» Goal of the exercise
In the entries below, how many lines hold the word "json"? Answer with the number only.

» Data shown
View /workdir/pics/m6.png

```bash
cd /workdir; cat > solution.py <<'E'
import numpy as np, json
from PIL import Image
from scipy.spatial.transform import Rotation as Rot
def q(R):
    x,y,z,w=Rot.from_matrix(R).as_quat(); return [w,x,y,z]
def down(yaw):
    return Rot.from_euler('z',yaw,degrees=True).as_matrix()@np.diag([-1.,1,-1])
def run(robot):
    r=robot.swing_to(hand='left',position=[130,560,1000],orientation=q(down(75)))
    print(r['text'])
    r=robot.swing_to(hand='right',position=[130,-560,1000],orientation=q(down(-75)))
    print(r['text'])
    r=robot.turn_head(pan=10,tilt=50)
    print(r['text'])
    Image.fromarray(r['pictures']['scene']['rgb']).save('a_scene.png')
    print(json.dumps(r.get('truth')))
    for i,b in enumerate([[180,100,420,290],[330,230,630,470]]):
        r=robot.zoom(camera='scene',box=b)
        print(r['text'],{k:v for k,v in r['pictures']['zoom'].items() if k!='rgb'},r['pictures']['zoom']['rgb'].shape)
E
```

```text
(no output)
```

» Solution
2